Speaker 1:So then I started drinking again, and maybe even a little bit more just a few weeks ago, to the point, now that I'm having this talk with you and with myself, that I'm like what the fuck am I doing? I'm drinking a little bit more. I'm really teetering on the edge of like I might be hung over tomorrow, but I'm okay with it and I'm writing it off as another season. It's a season, but how fucking long is the season going to go? I am done with the season. I am done with being a lesser version of who I know I can be.
Speaker 1:And if you've been facing anything like this, if you've been in a state of denial or I think deep down in our guts and our souls our souls know what's right Our heads will be like that's a season, we'll get through it, and then we'll figure our shit out. Our heads will tell us like, oh, don't worry You'll, you'll be fine, you're not really drinking that much. But what does your gut say? What does your soul say? What does that ring of truth tell you? To me, it says you got to stop. To me, it says you don't know what a life is without alcohol. And it's scary to think, like it's almost like this toxic relationship, that it's like I'm afraid to give it up. Because, like, what am I going to do when I'm around my friends? And this is that? But I don't really hang out with my friends that much. Normally I just drink by myself with the kids with. That sounds terrible Drink, you know, over dinner with my wife, and you know just that kind of routine.

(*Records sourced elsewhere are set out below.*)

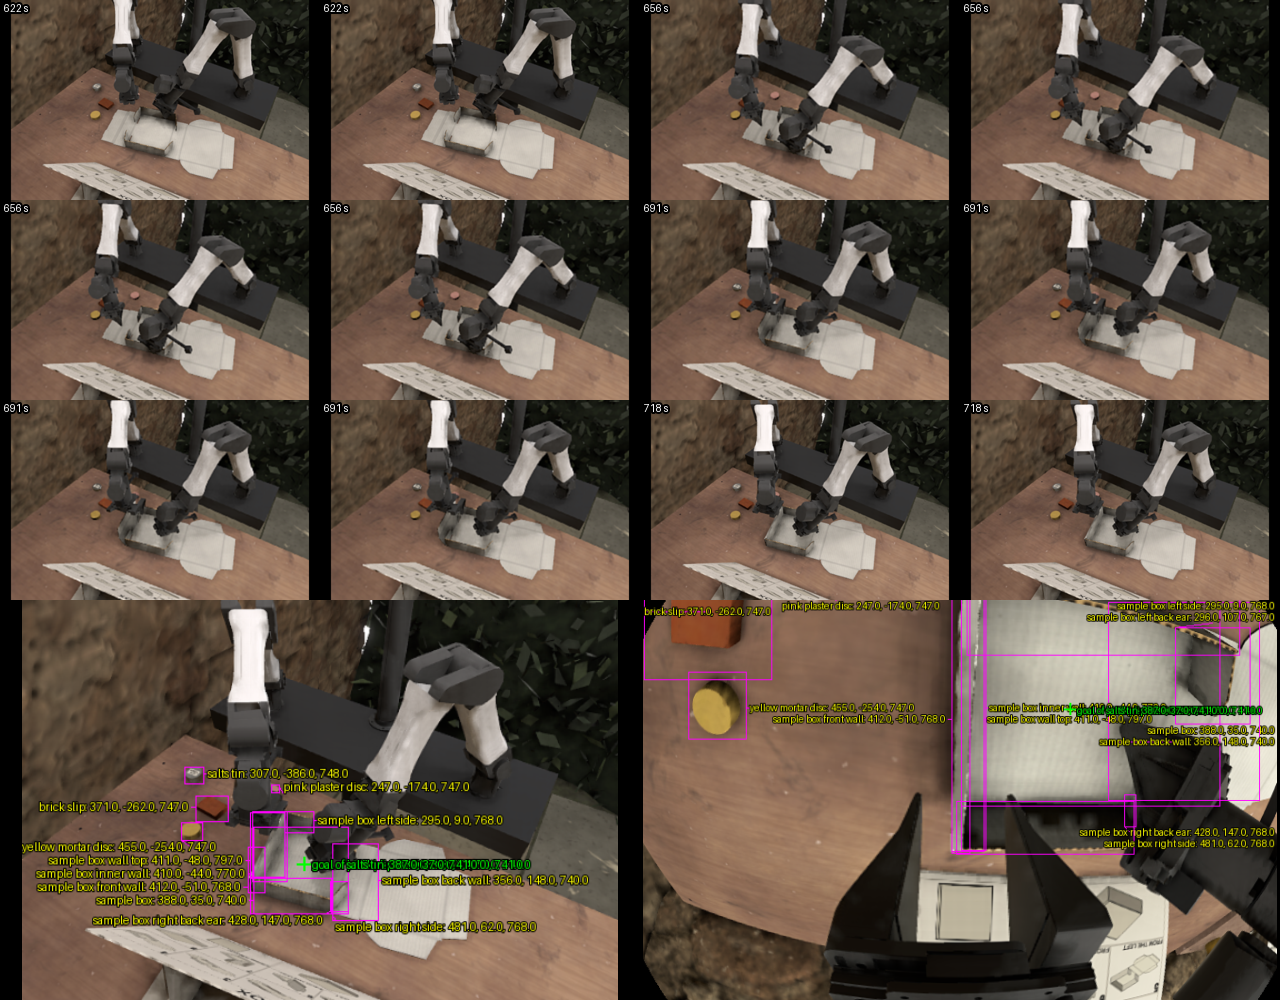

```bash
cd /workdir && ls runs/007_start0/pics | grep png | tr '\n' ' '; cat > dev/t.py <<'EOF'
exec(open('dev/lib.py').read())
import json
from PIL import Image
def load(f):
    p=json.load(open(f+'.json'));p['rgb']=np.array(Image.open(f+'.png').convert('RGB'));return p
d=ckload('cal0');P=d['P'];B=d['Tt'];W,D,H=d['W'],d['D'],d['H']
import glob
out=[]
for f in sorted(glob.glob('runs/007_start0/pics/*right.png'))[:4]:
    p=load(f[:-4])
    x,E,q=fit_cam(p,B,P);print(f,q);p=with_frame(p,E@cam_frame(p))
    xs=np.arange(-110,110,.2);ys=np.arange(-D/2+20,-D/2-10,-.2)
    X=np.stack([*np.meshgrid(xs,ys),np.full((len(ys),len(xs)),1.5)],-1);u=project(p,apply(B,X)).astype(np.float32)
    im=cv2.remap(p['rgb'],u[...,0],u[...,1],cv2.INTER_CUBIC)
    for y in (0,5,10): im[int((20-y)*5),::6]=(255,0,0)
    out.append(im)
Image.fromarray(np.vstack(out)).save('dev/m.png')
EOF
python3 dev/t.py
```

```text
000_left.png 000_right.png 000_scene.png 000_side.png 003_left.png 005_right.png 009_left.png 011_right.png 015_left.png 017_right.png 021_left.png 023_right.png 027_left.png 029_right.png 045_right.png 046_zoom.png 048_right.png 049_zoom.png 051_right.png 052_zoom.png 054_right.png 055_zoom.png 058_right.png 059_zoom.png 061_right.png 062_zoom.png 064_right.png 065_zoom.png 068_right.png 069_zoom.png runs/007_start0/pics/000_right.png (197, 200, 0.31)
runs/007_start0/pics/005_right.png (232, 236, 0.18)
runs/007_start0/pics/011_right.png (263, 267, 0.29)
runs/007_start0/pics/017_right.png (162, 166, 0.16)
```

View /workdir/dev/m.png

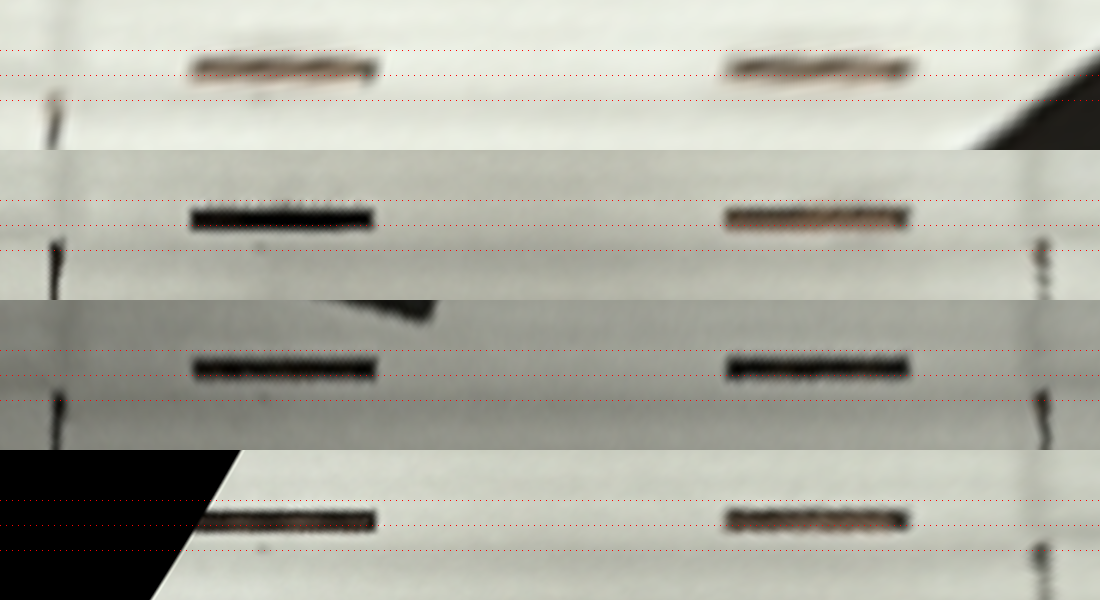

Speaker 1:When I get home it's like pour myself a glass of wine, then you have one glass of wine. You say I'm gonna have just one, but then you lower your inhibitions after that one glass of wine and then you're like, wow, what's one more? And then I'll hate myself at the end of the night. I'll come back the next day, get home from work, convinced I'm not gonna have any, even though I want one. But then I open the fridge and I see a half a bottle of wine in there and I'm like, well, it's already open, I don't want it to go to waste because I spent money on it. And there it goes again Just one glass. I have one glass and then it turns into two Depending on the day I had it might be three and then I spend the rest of the night chugging water, hoping that it's going to erase all the damage that I just did, and I start this cycle over and over again.
Speaker 1:But I refuse to give up. I will not give up. I know that my time is winding down and if I really want to have this exceptional life that I know I can have in my very near future, to accomplish the things that I want to have accomplished, to have the energy for things that I want to do, I know I got to make a certain change, and Tony Robbins always says your life can change in an instant and that becomes down to a decision. It can change in one decision that you make, for good or for bad. Well, I want to make this decision to stop drinking. And even if I fail which I might. I'm never going to fucking give up.